My granddaughter Sydney just started walking. She’s doing pretty well by herself, but every once in awhile she still needs a bit of support, something to hang on to. To get her balance. To be able to perform at her best. People around her can demonstrate all the skills and knowledge they have, but if Syd doesn’t have the support she needs, she’s going to fall!
In the same way, very small business owners need support, first and foremost, from their teams.
Support and fit are the differences between the team you build for your company and the teams you may have worked with in a corporate or big business setting.
#1. You need support
When you’re building your own small business team, the number one thing you need is support. Not skills. Not experience. Not knowledge. It’s support. Let’s say that again: you need support.
At the end of the day, you’re the one with your neck on the line. You’re the one who’s made the investment, the promises, the commitments. You need to deliver, and you need support in order to do that well and consistently.
Many business owners are tempted to hire team members for specific skill sets and specialized knowledge, and that’s all well and good, down the line. You do need these things. But remember that now, in your business, this is for you: the whole shootin’ match depends on you. So while you’re looking at that person with the great technical skills or the terrific sales record, think about the two of you working together side-by-side on a project and ask yourself, “Will this person be able to really support me like I need him to?”
#2. You need people who fit your personality, values, and philosophies
You need this to stay sane. This is not really taken into account in big business — you get who you get on your team, and they’re usually hired by HR. But in a very small business, it’s really important, especially to you, the owner, to be working with people who fit you and “get” you. You need this to feel totally supported (see #1) — you really need to be understood by your team.

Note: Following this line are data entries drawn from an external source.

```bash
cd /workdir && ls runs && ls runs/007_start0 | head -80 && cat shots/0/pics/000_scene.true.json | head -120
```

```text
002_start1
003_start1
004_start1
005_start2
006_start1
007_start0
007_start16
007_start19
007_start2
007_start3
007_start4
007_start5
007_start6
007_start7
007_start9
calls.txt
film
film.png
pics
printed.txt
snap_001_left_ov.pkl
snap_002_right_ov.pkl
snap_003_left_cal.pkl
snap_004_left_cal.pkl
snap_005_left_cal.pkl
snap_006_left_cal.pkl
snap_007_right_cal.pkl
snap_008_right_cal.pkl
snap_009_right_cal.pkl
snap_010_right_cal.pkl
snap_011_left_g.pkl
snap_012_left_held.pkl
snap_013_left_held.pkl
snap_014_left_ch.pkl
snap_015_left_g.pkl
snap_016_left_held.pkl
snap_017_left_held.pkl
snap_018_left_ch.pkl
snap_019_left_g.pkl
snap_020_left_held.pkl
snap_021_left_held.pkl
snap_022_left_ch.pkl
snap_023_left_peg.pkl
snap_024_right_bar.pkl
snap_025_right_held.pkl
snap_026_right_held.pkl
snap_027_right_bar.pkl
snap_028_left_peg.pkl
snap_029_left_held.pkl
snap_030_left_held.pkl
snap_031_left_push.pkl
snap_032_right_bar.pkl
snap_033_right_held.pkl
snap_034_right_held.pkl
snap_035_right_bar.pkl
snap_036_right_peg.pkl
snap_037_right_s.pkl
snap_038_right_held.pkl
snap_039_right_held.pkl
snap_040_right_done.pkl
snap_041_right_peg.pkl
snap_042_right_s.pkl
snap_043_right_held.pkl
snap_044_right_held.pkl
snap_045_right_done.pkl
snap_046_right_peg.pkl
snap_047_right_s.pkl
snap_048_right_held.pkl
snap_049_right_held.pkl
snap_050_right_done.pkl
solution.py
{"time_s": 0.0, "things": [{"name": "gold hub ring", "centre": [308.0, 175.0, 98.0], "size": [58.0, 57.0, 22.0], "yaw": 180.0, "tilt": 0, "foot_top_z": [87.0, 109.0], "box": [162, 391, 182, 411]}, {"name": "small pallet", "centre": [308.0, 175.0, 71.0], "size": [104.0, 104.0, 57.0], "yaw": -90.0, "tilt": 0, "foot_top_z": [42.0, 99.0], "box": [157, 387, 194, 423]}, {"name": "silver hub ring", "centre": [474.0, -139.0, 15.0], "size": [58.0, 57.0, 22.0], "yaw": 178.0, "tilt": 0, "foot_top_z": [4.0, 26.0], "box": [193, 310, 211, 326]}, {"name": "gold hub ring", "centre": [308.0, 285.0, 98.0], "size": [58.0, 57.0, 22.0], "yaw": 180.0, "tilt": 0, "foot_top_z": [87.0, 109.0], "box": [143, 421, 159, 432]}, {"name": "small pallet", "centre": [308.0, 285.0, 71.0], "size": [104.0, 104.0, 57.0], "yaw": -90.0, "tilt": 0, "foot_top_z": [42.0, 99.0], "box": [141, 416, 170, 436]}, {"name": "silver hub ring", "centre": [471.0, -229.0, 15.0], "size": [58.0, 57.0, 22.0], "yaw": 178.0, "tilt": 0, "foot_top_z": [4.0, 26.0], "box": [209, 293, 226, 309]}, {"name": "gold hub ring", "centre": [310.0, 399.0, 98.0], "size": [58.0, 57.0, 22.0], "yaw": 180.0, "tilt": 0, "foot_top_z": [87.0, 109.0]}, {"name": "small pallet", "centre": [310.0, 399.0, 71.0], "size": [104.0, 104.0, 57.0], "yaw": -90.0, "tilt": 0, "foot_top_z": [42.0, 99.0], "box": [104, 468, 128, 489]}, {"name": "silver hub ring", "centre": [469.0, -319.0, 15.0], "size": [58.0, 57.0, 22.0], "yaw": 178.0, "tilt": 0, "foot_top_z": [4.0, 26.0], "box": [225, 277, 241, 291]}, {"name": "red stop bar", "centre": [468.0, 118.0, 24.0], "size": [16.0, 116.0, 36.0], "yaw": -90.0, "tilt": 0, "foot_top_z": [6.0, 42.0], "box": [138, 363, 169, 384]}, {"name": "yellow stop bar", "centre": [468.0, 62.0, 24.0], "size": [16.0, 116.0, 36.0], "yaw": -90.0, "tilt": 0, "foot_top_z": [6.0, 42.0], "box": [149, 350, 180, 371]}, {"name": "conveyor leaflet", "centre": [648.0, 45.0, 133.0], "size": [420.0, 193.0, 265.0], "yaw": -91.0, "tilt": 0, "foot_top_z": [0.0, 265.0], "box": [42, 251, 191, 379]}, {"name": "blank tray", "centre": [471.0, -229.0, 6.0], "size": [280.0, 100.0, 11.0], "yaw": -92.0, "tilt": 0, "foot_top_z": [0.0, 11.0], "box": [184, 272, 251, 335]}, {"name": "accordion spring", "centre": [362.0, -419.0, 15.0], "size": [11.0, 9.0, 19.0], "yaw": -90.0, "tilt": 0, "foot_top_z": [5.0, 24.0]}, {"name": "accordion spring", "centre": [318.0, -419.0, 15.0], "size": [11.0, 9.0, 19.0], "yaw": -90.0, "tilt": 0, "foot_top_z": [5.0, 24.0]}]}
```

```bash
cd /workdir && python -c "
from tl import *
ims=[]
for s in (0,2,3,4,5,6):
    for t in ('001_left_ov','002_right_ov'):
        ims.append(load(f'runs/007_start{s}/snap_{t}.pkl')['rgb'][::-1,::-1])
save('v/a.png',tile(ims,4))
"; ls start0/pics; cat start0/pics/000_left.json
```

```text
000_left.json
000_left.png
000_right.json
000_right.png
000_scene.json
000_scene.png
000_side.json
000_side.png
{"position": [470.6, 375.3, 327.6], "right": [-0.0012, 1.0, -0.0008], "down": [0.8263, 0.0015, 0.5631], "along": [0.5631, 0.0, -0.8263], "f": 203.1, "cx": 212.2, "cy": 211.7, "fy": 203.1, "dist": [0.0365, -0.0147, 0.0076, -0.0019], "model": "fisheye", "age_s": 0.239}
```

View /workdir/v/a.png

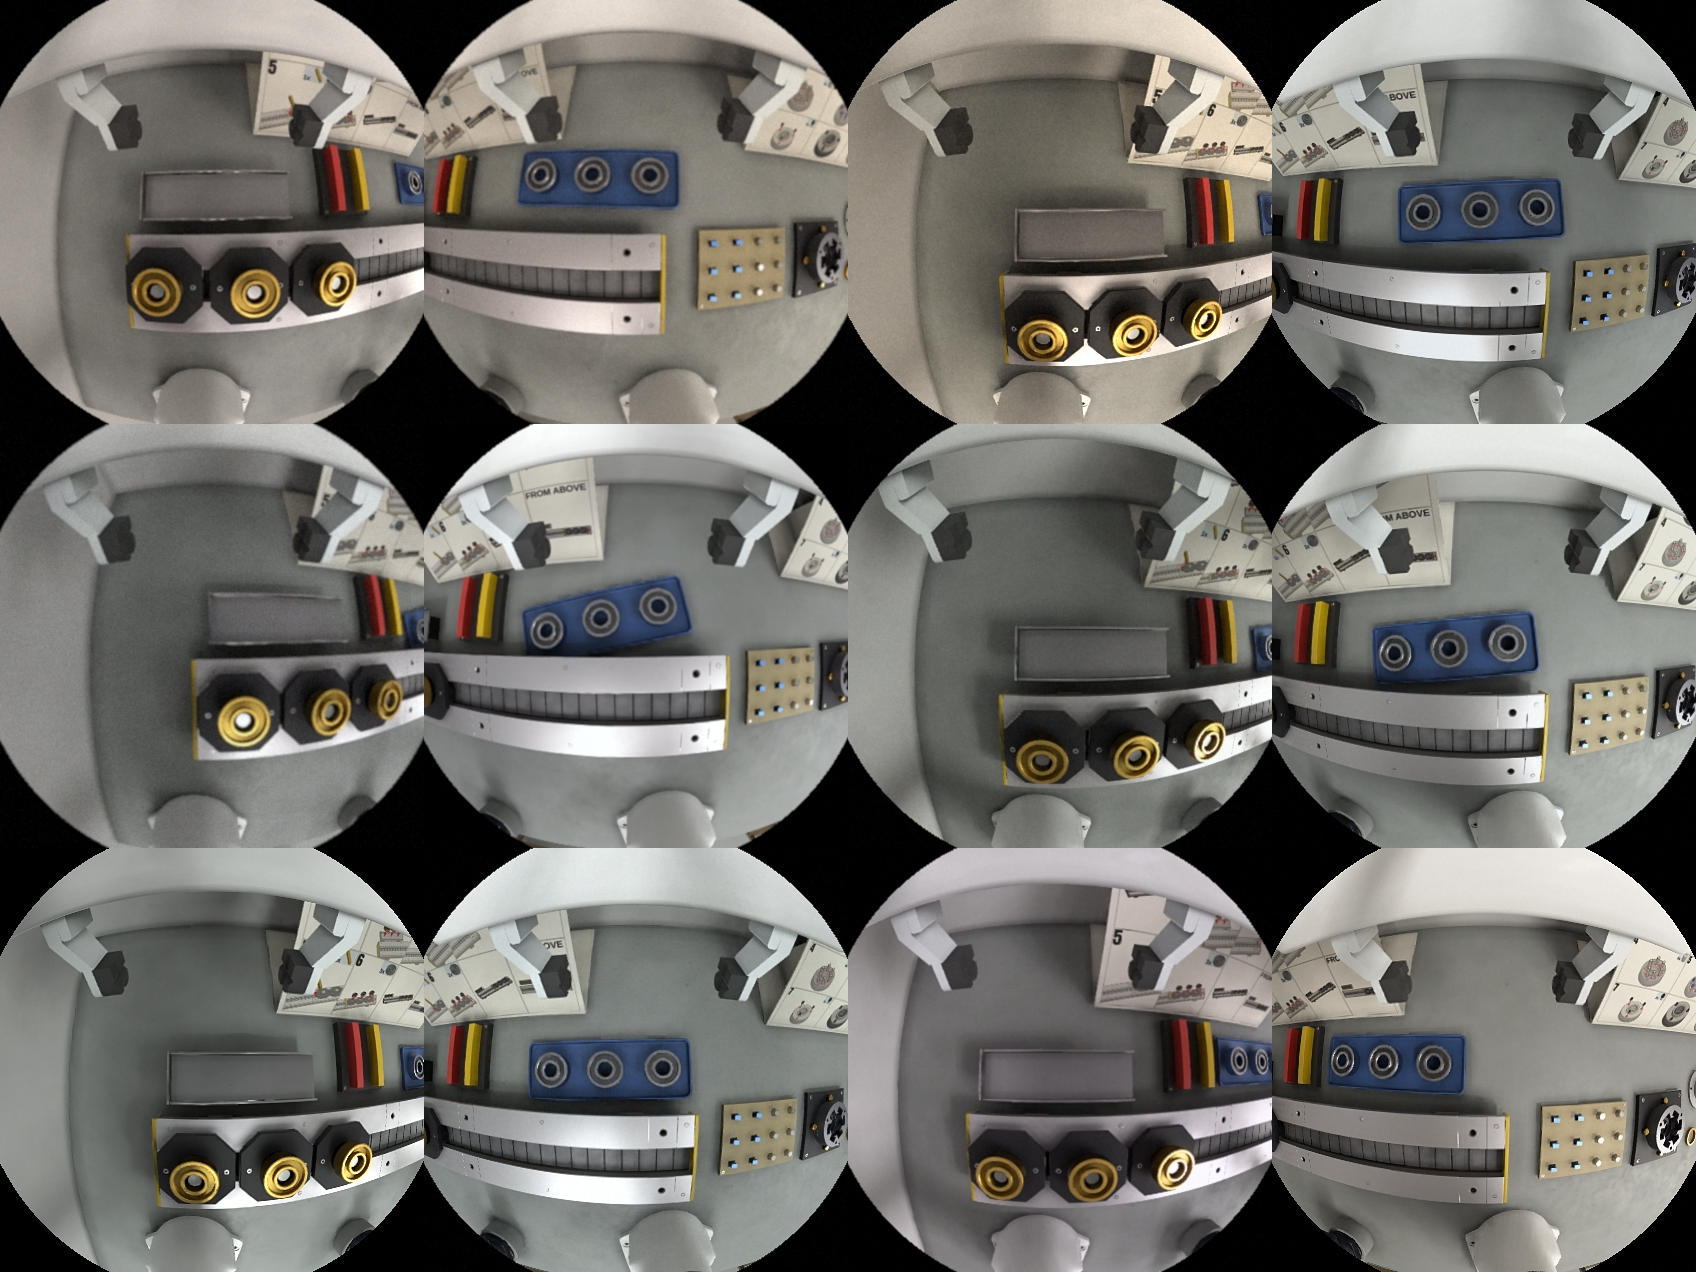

Make a list of your personality quirks, values, and philosophies — your team may not match all of them, but you’ll work better with people who do. Would you like to work with people who are patient and willing to flow with your eccentric personality? Put that on your list. Is it more important to you that the work gets done to your exacting standards than that it gets done at a certain time, or vice versa? If you’re hiring someone who’s going to work very closely with you, it may be important to you that they see eye to eye with you philosophically. It really pays to think about what kind of people you work best with. (Of course, you can’t discriminate against someone for religion, race, or disability, but you wouldn’t do that anyway.)
Bottom line: People are people, and depending on how close you’re going to be working with them, you’ll want to feel like they’re part of your “team.” You’ll want a rapport, a relationship with them, so you can begin to read each other. Remember Murphy Brown’s house painter? Eldin was a part of Murphy’s team, even though he wasn’t a traditional hired employee, and he really fit her personality. If you want to be able to count on someone the way Murphy counted on Eldin, you have to start thinking of them as part of your team — people who can support you and fit your personality, values, and philosophies.